Shannon Doherty is a native of Orange County, New York. She graduated from the State University of New York at Binghamton in 2021 with a degree in history. Since then, she has been immersed in the public history world, including the Journey Through Hallowed Ground, American Battlefield Trust, Fredericksburg and Spotsylvania National Military Park, and Fort Pulaski National Monument. She currently works as the Education Manager of Historic Germanna, a public history site in Locust Grove, Virginia, and resides in Fredericksburg with her cat Spotsy.

 

Endnotes

[1] Abraham Lincoln, Message to Congress, July 4, 1861, Second Printed Draft, with Changes in Lincoln’s Hand. Abraham Lincoln papers: Series 1. General Correspondence. Manuscript/Mixed Material. https://www.loc.gov/item/mal1057200/.

[2] Valley Register, July 19, 1861; Frederick Herald, July 16, 1861.

[3] Republican Citizen, February 21, 1862.

[4] Frederick Examiner, December 11, 1861.

[5] Republican Citizen, September 20, 1861.

[6] Williams, Thomas John Chew. History of Frederick County, Maryland: From the Earliest Settlements to the Beginning of the War Between the States. Frederick County: Higginson Book Company, 1910, 252.

[7] See Abraham Lincoln and the Civil War: The Trials of John Merryman by Jonathan W. White, The Body of John Merryman: Abraham Lincoln and the Suspension of Habeas Corpus by Brian McGinty, and The Fate of Liberty: Abraham Lincoln and Civil Liberties by Mark Neely.

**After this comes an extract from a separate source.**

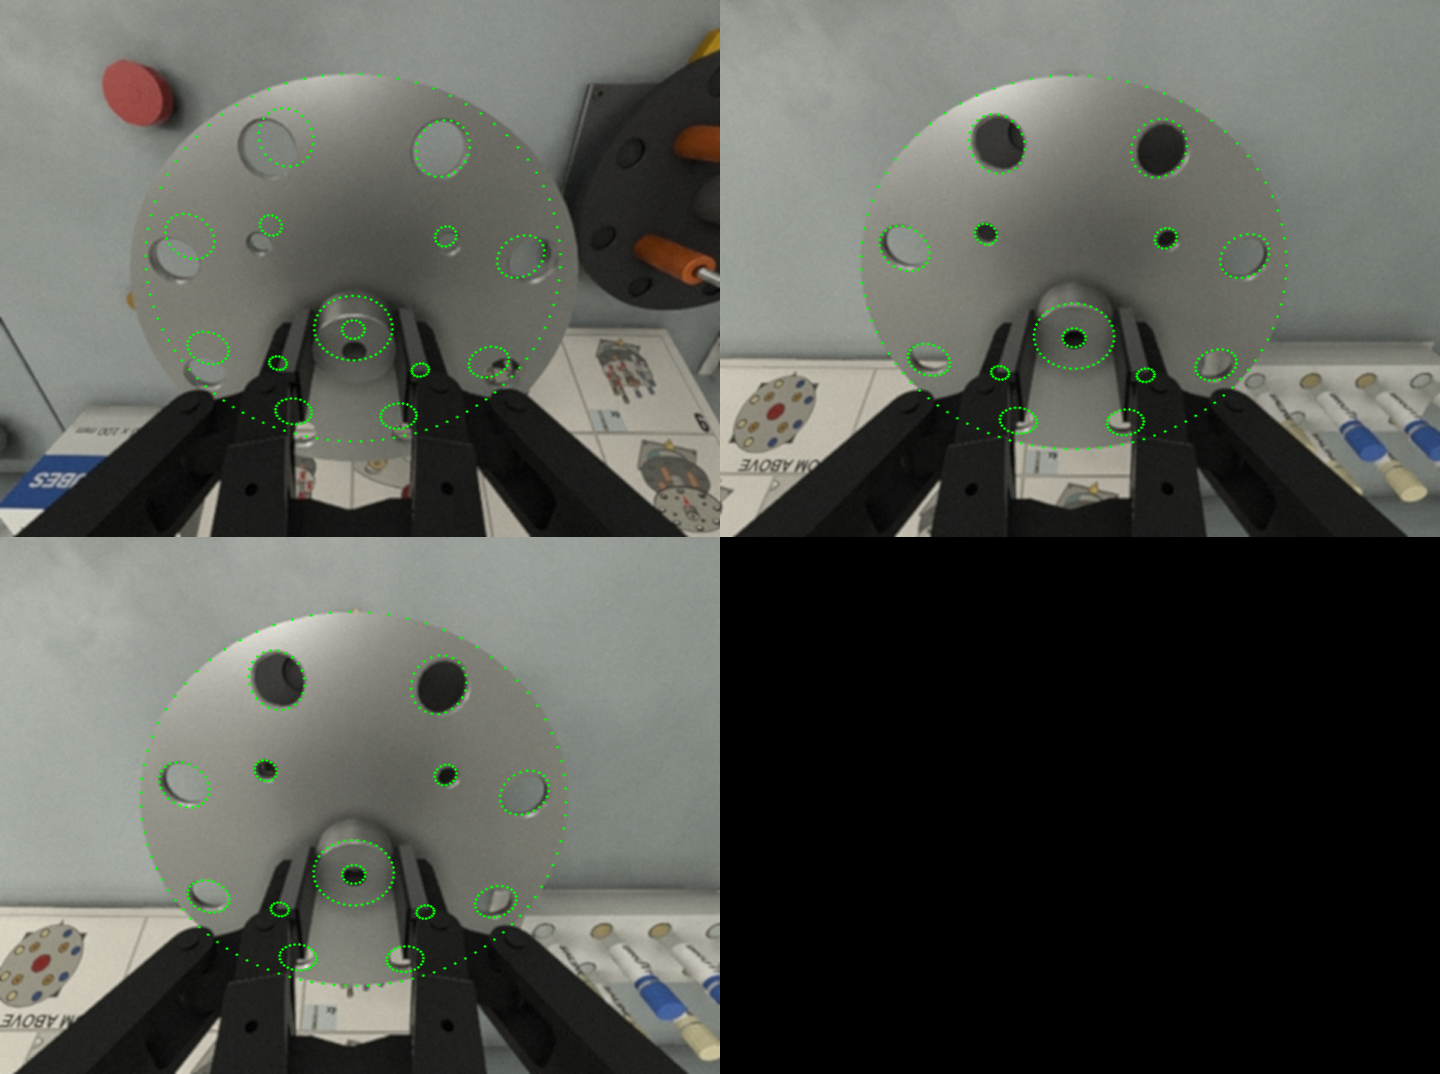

5 Responses to The “Rancor of Secession” in Frederick, Maryland: The Case of John Baughman

    1. Thanks George! The 1870 census places him back in Frederick with his family, his occupation listed as editor. It seems he went back to editing the Citizen and supporting the Democratic Party until his death in 1872. He is buried in St. Johns Cemetery in Frederick.

  1. It should be noted that Lincoln suspended the writ on April 27, 1861, only along the railway lines from Baltimore to the north, to ensure that trains ferrying state militia troops to Washington (via Baltimore, where they had to change trains). He authorized Gen. Winfield Scott to detain anyone caught tampering with rail tracks, including those on the bridges over the Susquehanna, Bush and Gunpowder Rivers. This was a military order; no public proclamation was issued. Thus Baughman’s detention, justified or not, was unrelated to this particular suspension of the writ.